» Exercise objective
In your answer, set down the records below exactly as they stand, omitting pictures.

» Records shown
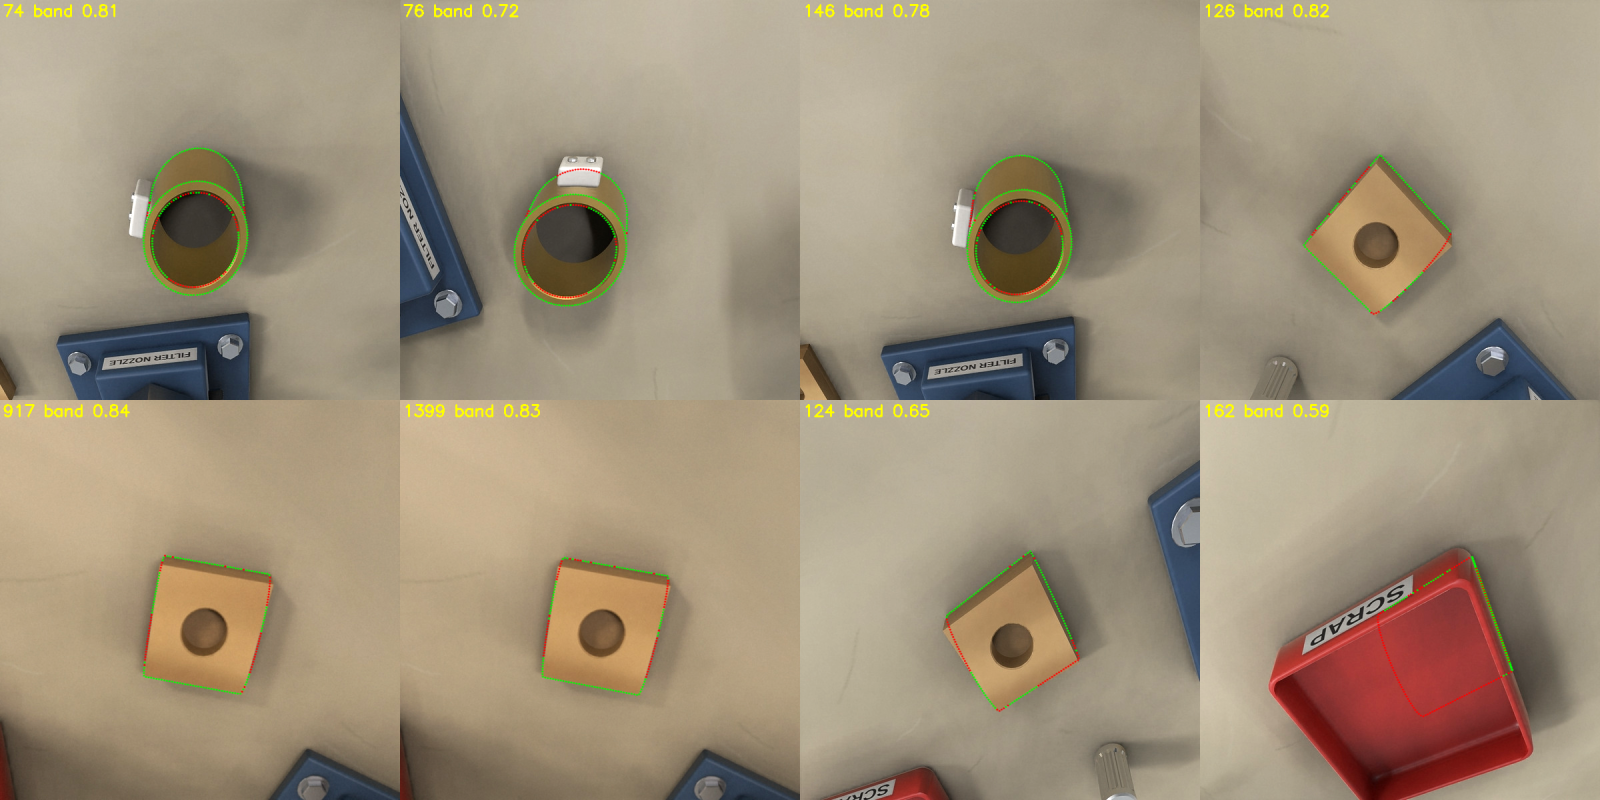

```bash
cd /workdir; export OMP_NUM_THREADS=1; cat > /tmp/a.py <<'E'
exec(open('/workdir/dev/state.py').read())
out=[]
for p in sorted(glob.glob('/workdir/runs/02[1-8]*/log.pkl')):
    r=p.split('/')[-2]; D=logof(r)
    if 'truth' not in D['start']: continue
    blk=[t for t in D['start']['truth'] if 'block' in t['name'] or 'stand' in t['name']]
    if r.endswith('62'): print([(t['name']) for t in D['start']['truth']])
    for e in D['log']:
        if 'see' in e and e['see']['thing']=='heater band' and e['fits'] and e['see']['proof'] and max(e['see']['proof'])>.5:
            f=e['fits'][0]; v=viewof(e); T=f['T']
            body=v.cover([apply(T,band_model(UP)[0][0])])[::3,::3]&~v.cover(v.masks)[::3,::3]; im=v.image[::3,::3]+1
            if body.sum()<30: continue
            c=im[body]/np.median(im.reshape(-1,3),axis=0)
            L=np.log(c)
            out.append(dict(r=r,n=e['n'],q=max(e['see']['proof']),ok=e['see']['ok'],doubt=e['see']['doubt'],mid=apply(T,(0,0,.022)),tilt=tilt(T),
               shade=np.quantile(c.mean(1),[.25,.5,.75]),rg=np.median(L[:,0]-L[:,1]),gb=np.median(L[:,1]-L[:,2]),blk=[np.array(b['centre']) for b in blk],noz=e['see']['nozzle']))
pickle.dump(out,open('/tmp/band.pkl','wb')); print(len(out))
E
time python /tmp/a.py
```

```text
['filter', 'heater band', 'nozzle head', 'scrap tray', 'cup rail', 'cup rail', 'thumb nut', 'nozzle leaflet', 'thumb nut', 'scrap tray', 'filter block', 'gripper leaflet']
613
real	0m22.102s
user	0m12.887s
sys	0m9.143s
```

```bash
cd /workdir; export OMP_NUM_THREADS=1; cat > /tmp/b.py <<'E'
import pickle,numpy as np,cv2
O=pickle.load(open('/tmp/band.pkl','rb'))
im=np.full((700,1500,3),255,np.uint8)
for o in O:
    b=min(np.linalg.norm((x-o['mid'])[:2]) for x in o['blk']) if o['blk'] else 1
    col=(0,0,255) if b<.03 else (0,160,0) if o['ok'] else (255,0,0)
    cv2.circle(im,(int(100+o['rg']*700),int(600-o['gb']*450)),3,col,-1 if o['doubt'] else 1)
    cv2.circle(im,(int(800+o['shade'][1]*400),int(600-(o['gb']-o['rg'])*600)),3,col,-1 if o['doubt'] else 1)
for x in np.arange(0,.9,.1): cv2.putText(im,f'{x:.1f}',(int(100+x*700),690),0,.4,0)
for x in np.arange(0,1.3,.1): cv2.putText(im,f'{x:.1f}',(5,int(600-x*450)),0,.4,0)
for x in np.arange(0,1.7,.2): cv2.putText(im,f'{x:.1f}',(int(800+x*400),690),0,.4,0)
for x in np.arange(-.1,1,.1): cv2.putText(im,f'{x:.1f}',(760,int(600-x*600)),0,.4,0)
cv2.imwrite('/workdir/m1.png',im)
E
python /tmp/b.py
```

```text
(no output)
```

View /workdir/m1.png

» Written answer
```bash
cd /workdir; export OMP_NUM_THREADS=1; cat > /tmp/a.py <<'E'
exec(open('/workdir/dev/state.py').read())
out=[]
for p in sorted(glob.glob('/workdir/runs/02[1-8]*/log.pkl')):
    r=p.split('/')[-2]; D=logof(r)
    if 'truth' not in D['start']: continue
    blk=[t for t in D['start']['truth'] if 'block' in t['name'] or 'stand' in t['name']]
    if r.endswith('62'): print([(t['name']) for t in D['start']['truth']])
    for e in D['log']:
        if 'see' in e and e['see']['thing']=='heater band' and e['fits'] and e['see']['proof'] and max(e['see']['proof'])>.5:
            f=e['fits'][0]; v=viewof(e); T=f['T']
            body=v.cover([apply(T,band_model(UP)[0][0])])[::3,::3]&~v.cover(v.masks)[::3,::3]; im=v.image[::3,::3]+1
            if body.sum()<30: continue
            c=im[body]/np.median(im.reshape(-1,3),axis=0)
            L=np.log(c)
            out.append(dict(r=r,n=e['n'],q=max(e['see']['proof']),ok=e['see']['ok'],doubt=e['see']['doubt'],mid=apply(T,(0,0,.022)),tilt=tilt(T),
               shade=np.quantile(c.mean(1),[.25,.5,.75]),rg=np.median(L[:,0]-L[:,1]),gb=np.median(L[:,1]-L[:,2]),blk=[np.array(b['centre']) for b in blk],noz=e['see']['nozzle']))
pickle.dump(out,open('/tmp/band.pkl','wb')); print(len(out))
E
time python /tmp/a.py
```

```text
['filter', 'heater band', 'nozzle head', 'scrap tray', 'cup rail', 'cup rail', 'thumb nut', 'nozzle leaflet', 'thumb nut', 'scrap tray', 'filter block', 'gripper leaflet']
613
real	0m22.102s
user	0m12.887s
sys	0m9.143s
```

```bash
cd /workdir; export OMP_NUM_THREADS=1; cat > /tmp/b.py <<'E'
import pickle,numpy as np,cv2
O=pickle.load(open('/tmp/band.pkl','rb'))
im=np.full((700,1500,3),255,np.uint8)
for o in O:
    b=min(np.linalg.norm((x-o['mid'])[:2]) for x in o['blk']) if o['blk'] else 1
    col=(0,0,255) if b<.03 else (0,160,0) if o['ok'] else (255,0,0)
    cv2.circle(im,(int(100+o['rg']*700),int(600-o['gb']*450)),3,col,-1 if o['doubt'] else 1)
    cv2.circle(im,(int(800+o['shade'][1]*400),int(600-(o['gb']-o['rg'])*600)),3,col,-1 if o['doubt'] else 1)
for x in np.arange(0,.9,.1): cv2.putText(im,f'{x:.1f}',(int(100+x*700),690),0,.4,0)
for x in np.arange(0,1.3,.1): cv2.putText(im,f'{x:.1f}',(5,int(600-x*450)),0,.4,0)
for x in np.arange(0,1.7,.2): cv2.putText(im,f'{x:.1f}',(int(800+x*400),690),0,.4,0)
for x in np.arange(-.1,1,.1): cv2.putText(im,f'{x:.1f}',(760,int(600-x*600)),0,.4,0)
cv2.imwrite('/workdir/m1.png',im)
E
python /tmp/b.py
```

```text
(no output)
```

View /workdir/m1.png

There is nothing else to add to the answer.